Le silence tomba comme un rideau opaque entre Onaké et le moine qui baissa la tête et but la dernière gorgée de sa tasse de thé.
- Je vais prévenir les autres moines. Je ne préviendrai pas la police si tu es d'accord. Nous l'enterrerons parmi nous et déclarerons qu'il s'est noyé en allant pêcher sur le lac. Je ferai venir le médecin pour établir l'acte de décès quand nous récupèrerons le corps.
- Et les griffures dans le dos ?
- Ca n'a pas d'importance. Il ne les verra pas. Gio sera allongé sur son lit. Il constatera le décès par noyade et ne cherchera pas plus loin. Gio risque de rester plusieurs jours dans l'eau.
- J'ai fini mon oeuvre, Kitashiba. Je la jouerai intégralement ce soir. Et je partirai. Je t'invite à venir l'écouter.
- Bien.

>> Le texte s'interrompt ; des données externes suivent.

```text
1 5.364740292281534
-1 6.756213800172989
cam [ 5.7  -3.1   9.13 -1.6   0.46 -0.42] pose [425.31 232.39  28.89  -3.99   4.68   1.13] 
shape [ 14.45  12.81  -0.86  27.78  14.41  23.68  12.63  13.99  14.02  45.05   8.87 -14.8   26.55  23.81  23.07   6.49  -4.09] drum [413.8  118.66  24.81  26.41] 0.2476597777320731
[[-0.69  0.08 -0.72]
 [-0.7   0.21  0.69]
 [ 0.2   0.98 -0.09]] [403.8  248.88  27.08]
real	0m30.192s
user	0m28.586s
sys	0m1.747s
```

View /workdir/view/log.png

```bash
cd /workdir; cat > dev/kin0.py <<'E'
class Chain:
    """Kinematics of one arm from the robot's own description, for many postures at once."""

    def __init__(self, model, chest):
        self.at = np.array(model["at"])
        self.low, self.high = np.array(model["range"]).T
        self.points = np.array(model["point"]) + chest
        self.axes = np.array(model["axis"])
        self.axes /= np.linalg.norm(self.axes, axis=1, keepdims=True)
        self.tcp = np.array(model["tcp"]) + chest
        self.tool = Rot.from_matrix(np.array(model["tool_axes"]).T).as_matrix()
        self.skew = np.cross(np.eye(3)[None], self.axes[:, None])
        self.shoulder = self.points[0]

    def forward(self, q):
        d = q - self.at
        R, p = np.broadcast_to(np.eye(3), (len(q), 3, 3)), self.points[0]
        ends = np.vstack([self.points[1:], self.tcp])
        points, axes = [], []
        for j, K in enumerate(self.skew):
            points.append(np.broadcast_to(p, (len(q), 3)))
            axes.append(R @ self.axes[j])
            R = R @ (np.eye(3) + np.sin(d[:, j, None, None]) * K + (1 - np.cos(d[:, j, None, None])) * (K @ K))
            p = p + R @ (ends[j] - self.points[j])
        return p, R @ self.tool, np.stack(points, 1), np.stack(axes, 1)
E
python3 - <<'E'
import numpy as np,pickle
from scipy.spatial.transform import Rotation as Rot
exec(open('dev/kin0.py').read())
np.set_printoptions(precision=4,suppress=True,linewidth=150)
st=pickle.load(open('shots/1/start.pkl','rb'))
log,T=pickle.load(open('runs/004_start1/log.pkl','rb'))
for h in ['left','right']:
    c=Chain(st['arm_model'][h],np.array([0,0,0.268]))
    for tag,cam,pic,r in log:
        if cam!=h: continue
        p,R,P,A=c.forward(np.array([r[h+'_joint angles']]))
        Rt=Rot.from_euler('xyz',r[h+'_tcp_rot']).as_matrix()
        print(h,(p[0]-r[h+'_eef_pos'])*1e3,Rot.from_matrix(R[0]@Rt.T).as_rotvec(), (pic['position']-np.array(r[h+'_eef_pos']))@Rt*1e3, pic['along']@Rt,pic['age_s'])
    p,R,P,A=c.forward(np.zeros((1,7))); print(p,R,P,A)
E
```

Répondit le moine.

Quand Onaké se mit au piano, la nuit commençait à froler la cime des arbres. Pourtant une lueur claire fendait le ciel en deux.
- Ici, on appelle ce phénomène, la traine de la princesse Gia annonça Kitashiba. C'est de bon augure.
Onake avait oublié le désastre du matin, la fatigue et la dépression qui avaient suivi. Elle plongea dans la musique sans hésiter. Quand elle attaqua l'andante, sur le lac, là bas, au milieu des bois, le corps de Gio se détacha des ajoncs et des algues qui le retenaient prisonnier. Il remonta lentement vers la surface, son âme flottant au dessus des eaux.
Elle suivait la mélodie qui lui parvenait. Cette musique la guérissait.
Parce que cette symphonie c'était Gia et Gio mélangée, c'était l'hymne de l'amour tu, de l'amour tant attendu, de l'amour impossible. C'était le passé d'Onaké, son inoubliable parfum débarqué un beau matin plein de désespérance. Quand le cadavre de Gio retrouva la surface, il ne portait aucune boursoufflures, aucune griffure, il était resplendissant de force. On pouvait voir son âme dans le ciel, se mélanger à celle de la princesse Gia et les deux âmes courir au milieu des étoiles de la nuit comme des oiseaux libérés de leur cage.